Familial states of primary hyperparathyroidism: an update

Background

Familial primary hyperparathyroidism (PHPT) includes syndromic and non-syndromic disorders. The former are characterized by the occurrence of PHPT in association with extra-parathyroid manifestations and includes multiple endocrine neoplasia (MEN) types 1, 2, and 4 syndromes, and hyperparathyroidism–jaw tumor (HPT–JT). The latter consists of familial hypocalciuric hypercalcemia (FHH) types 1, 2 and 3, neonatal severe primary hyperparathyroidism (NSHPT), and familial isolated primary hyperparathyroidism (FIHP). The familial forms of PHPT show different levels of PHPT penetrance, developing earlier and with multiglandular involvement compared to sporadic counterpart.

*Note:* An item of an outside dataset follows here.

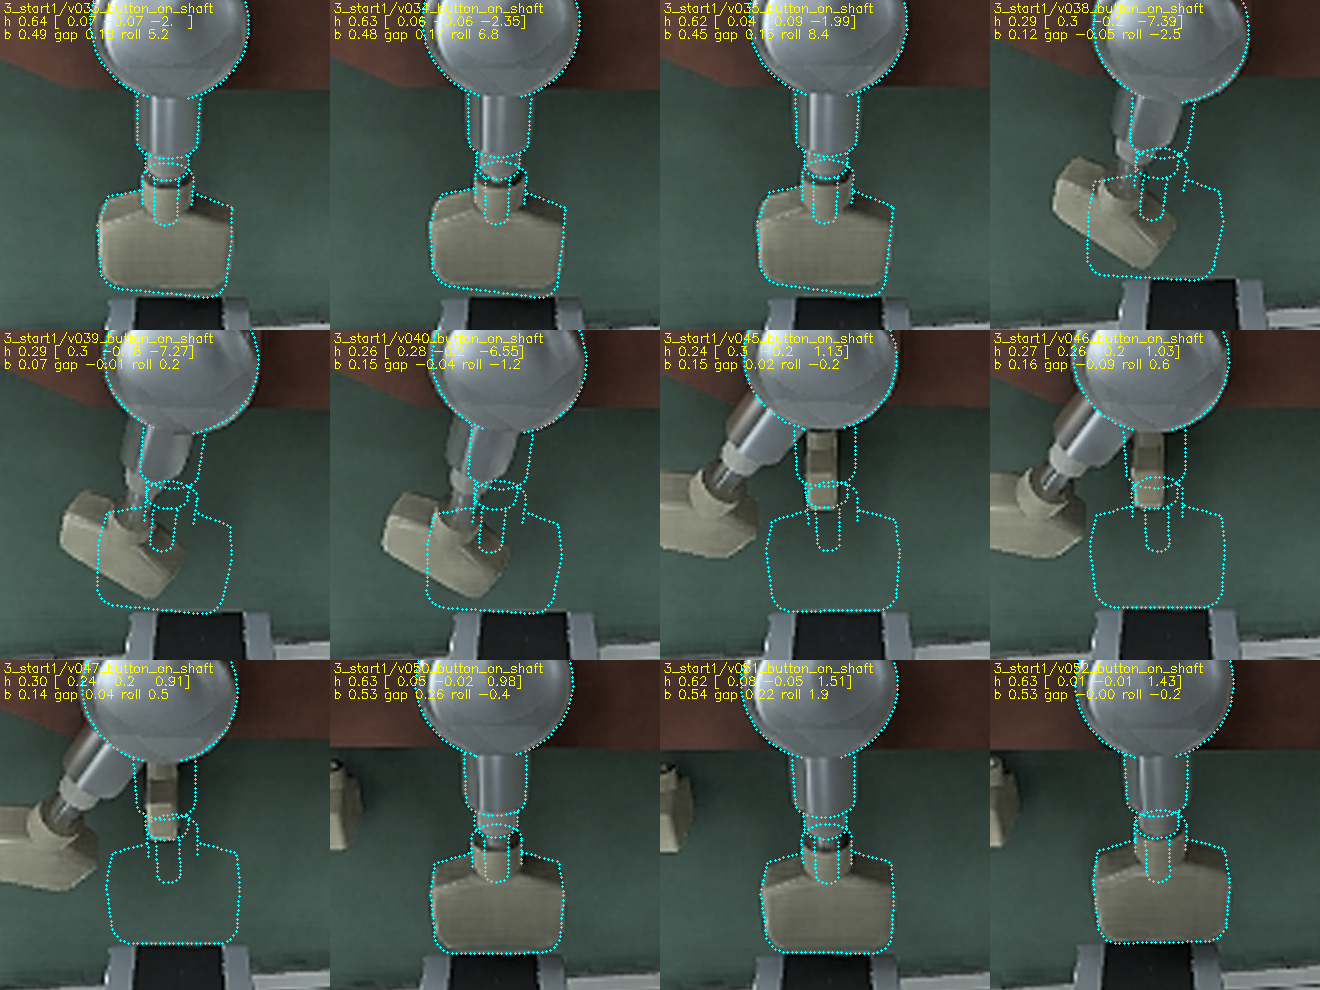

All these diseases exhibit Mendelian inheritance patterns, and for most of them, the genes responsible have been identified. DNA testing for predisposing mutations is helpful in index cases or in individuals with a high suspicion of the disease. Early recognition of hereditary disorders of PHPT is of great importance for the best clinical and surgical approach. Genetic testing is useful in routine clinical practice because it will also involve appropriate screening for extra-parathyroidal manifestations related to the syndrome as well as the identification of asymptomatic carriers of the mutation.

Purpose

The aim of the review is to discuss the current knowledge on the clinical and genetic profile of these disorders along with the importance of genetic testing in clinical practice.